Yellen v. Social Security Administration

CourtDistrict Court, D. Hawaii
DecidedAugust 9, 2019
Docket1:18-cv-00422
StatusUnknown

This text of Yellen v. Social Security Administration (Yellen v. Social Security Administration) is published on Counsel Stack Legal Research, covering District Court, D. Hawaii primary law. Counsel Stack provides free access to over 12 million legal documents including statutes, case law, regulations, and constitutions.

Bluebook
Yellen v. Social Security Administration, (D. Haw. 2019).

Opinion

IN THE UNITED STATES DISTRICT COURT

FOR THE DISTRICT OF HAWAI’I

) MICHAEL YELLEN ) ) Plaintiff, ) ) v. ) Civ. No. 18-00422 ACK-RT ) SOCIAL SECURITY ) ADMINISTRATION, ) ANDREW SAUL, Commissioner ) of Social Security ) ) ) Defendants. ) )

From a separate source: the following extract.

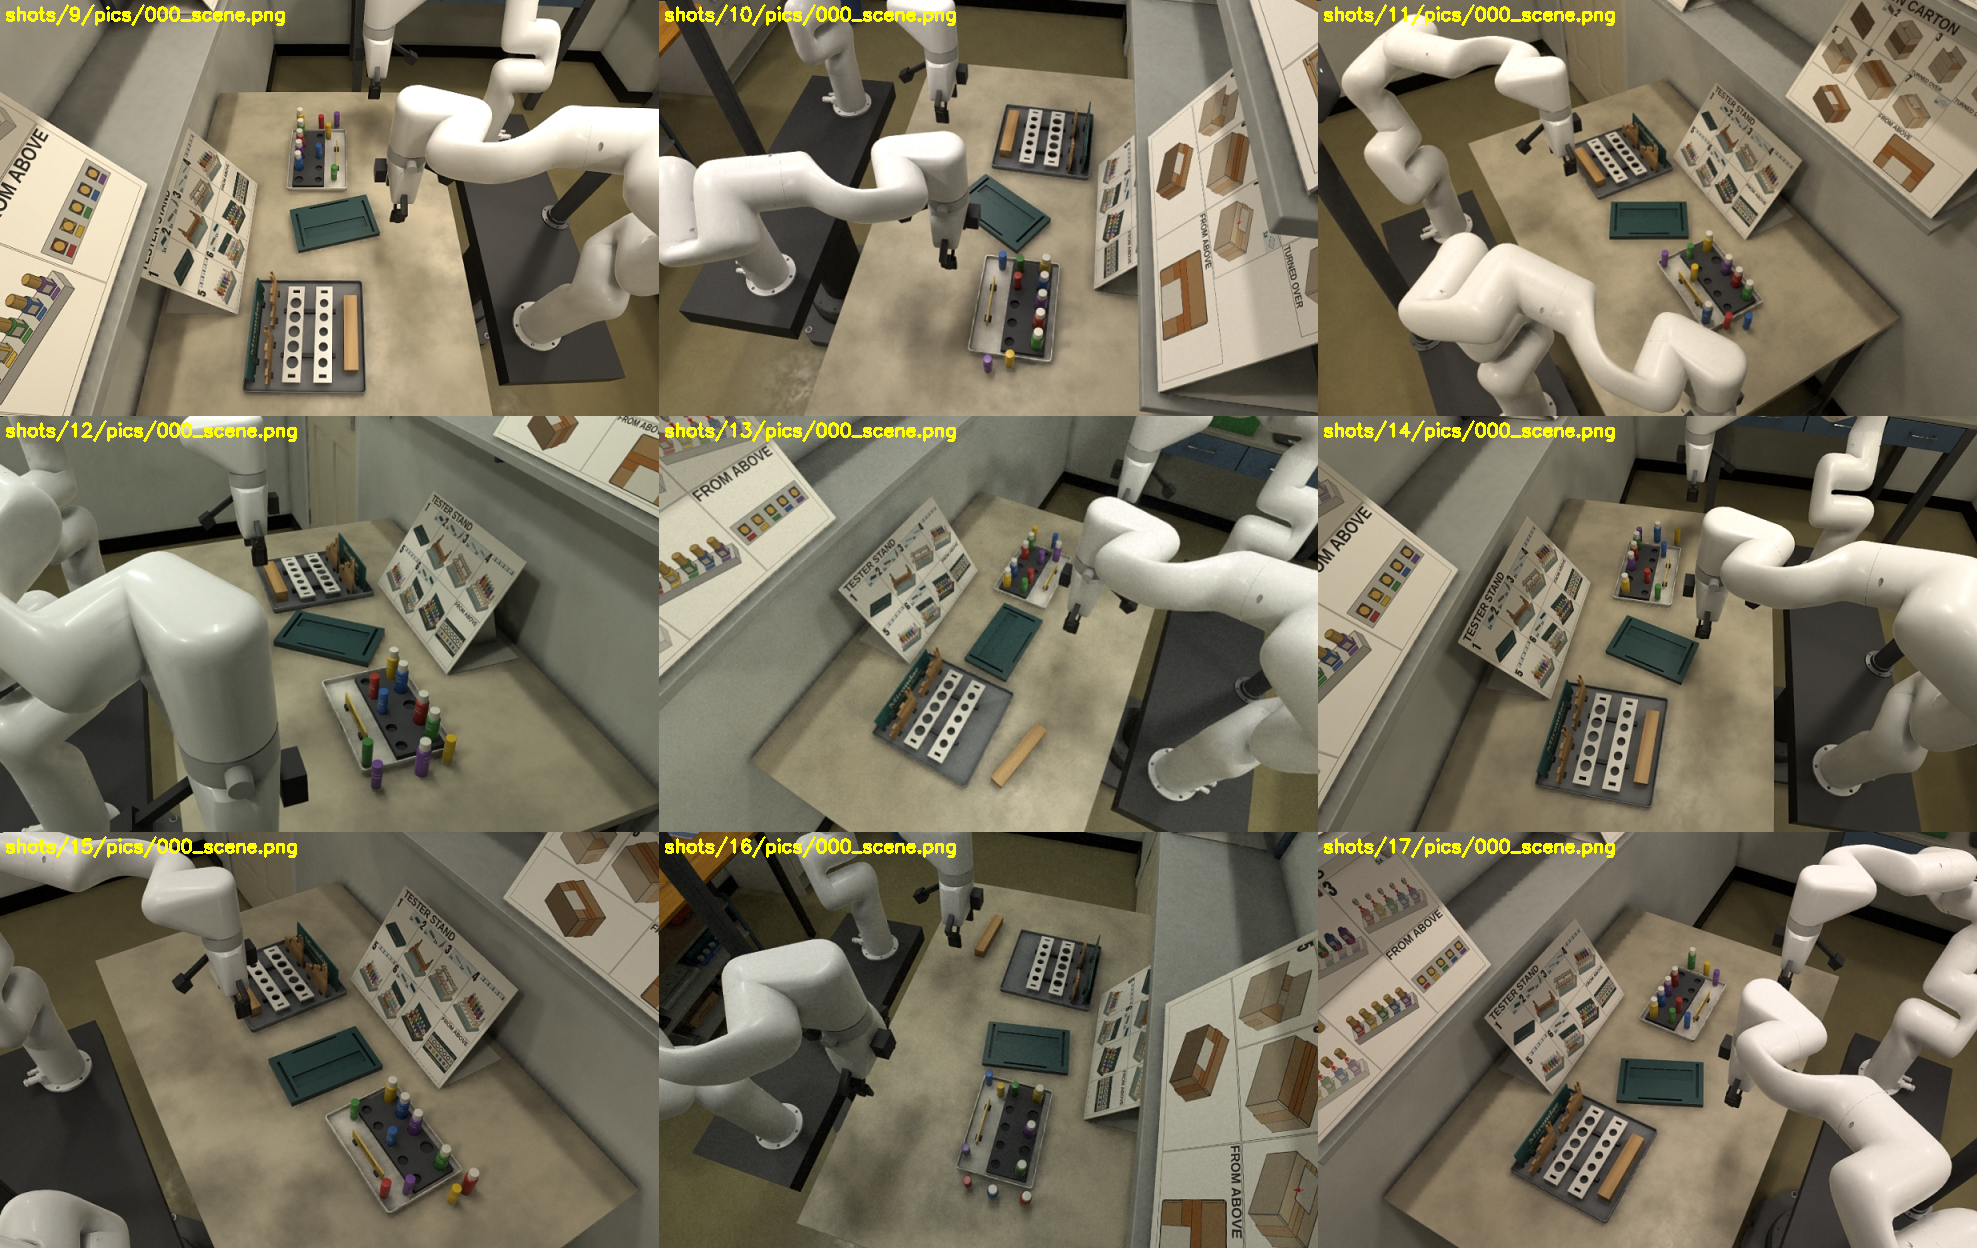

ORDER GRANTING DEFENDANT NANCY A. BERRYHILL’S MOTION TO DISMISS FOR LACK OF SUBJECT-MATTER JURISDICTION

For the reasons discussed below, Defendant Nancy A. Berryhill’s Motion to Dismiss for Lack of Subject-Matter Jurisdiction, ECF No. 19, is hereby GRANTED. Plaintiff’s Complaint is DISMISSED WITH PREJUDICE. BACKGROUND Plaintiff Michael Yellen (“Plaintiff”), proceeding pro se, is a resident of the state of Hawai`i who alleges that he has been diagnosed with post-traumatic stress disorder (“PTSD”). Compl., ECF No. 1, ¶ 2. Plaintiff alleges that his PTSD diagnosis arose from his 21-year incarceration.1/ Compl. ¶ 2.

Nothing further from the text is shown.